- Directed by: Jacques de Baroncelli
- Written by: André-Paul Antoine; Pierre Alexis Ponson du Terrail (novel); Léon Roth;
- Produced by: André Paulvé
- Starring: Pierre Brasseur; Sophie Desmarets; Lucien Nat;
- Cinematography: Léonce-Henri Burel; Giuseppe Caracciolo;
- Edited by: Claude Ibéria
- Music by: Renzo Rossellini
- Production companies: Films André Paulvé; Scalera Film;
- Distributed by: DisCina; Scalera Film;
- Release dates: 25 February 1948 (Italy); 23 April 1948 (France);
- Running time: 105 minutes
- Countries: France; Italy;
- Language: French

= The Revenge of Baccarat =

The Revenge of Baccarat (French: La revanche de Baccarat) is a 1948 French-Italian historical thriller film directed by Jacques de Baroncelli and starring Pierre Brasseur, Sophie Desmarets and Lucien Nat. It portrays the adventures of the popular character Rocambole. It was a sequel to the film Rocambole (1948). It was the director's final film of a lengthy career.

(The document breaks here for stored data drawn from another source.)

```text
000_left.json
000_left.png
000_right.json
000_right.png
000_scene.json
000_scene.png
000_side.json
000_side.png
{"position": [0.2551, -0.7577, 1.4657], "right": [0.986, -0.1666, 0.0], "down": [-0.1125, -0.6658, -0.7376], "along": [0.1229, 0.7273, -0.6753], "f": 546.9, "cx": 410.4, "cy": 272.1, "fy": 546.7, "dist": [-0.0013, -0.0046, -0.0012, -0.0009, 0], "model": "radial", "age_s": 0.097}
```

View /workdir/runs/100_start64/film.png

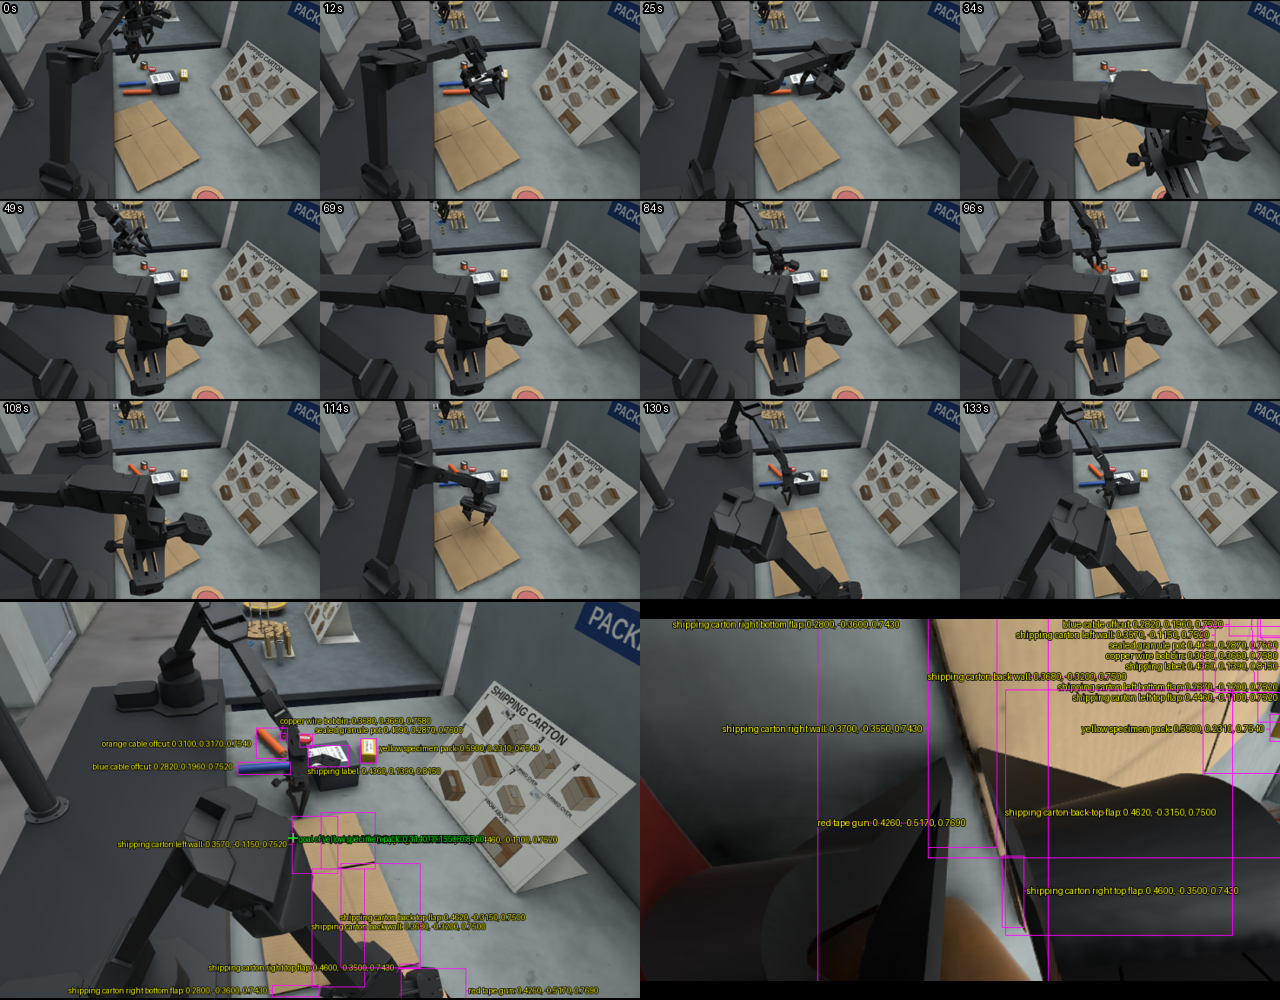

The film was shot at the Scalera Studios in Rome with sets designed by the art directors René Moulaert and Ottavio Scotti. The film's costume were designed by Marcel Escoffier.

==Main cast==
- Pierre Brasseur as Joseph Flippart dit 'Rocambole'
- Sophie Desmarets as La comtesse Artoff dite 'Baccarat'
- Lucien Nat as Andrea
- Robert Arnoux as Ventura
- Loredana as Carmen de Montevecchio
- Roland Armontel as Le comte Artoff
- Marcel Delaître as Le docteur Blanche / il dottore Blanche
- Carla Candiani as Fanny
- Vittorio Sanipoli as Arnaud, comte de Chamery
- Ernesto Sabbatini as Le marquis de Montevecchio
- Ginette Roy as Cerise

== Bibliography ==
- Dayna Oscherwitz & MaryEllen Higgins. The A to Z of French Cinema. Scarecrow Press, 2009.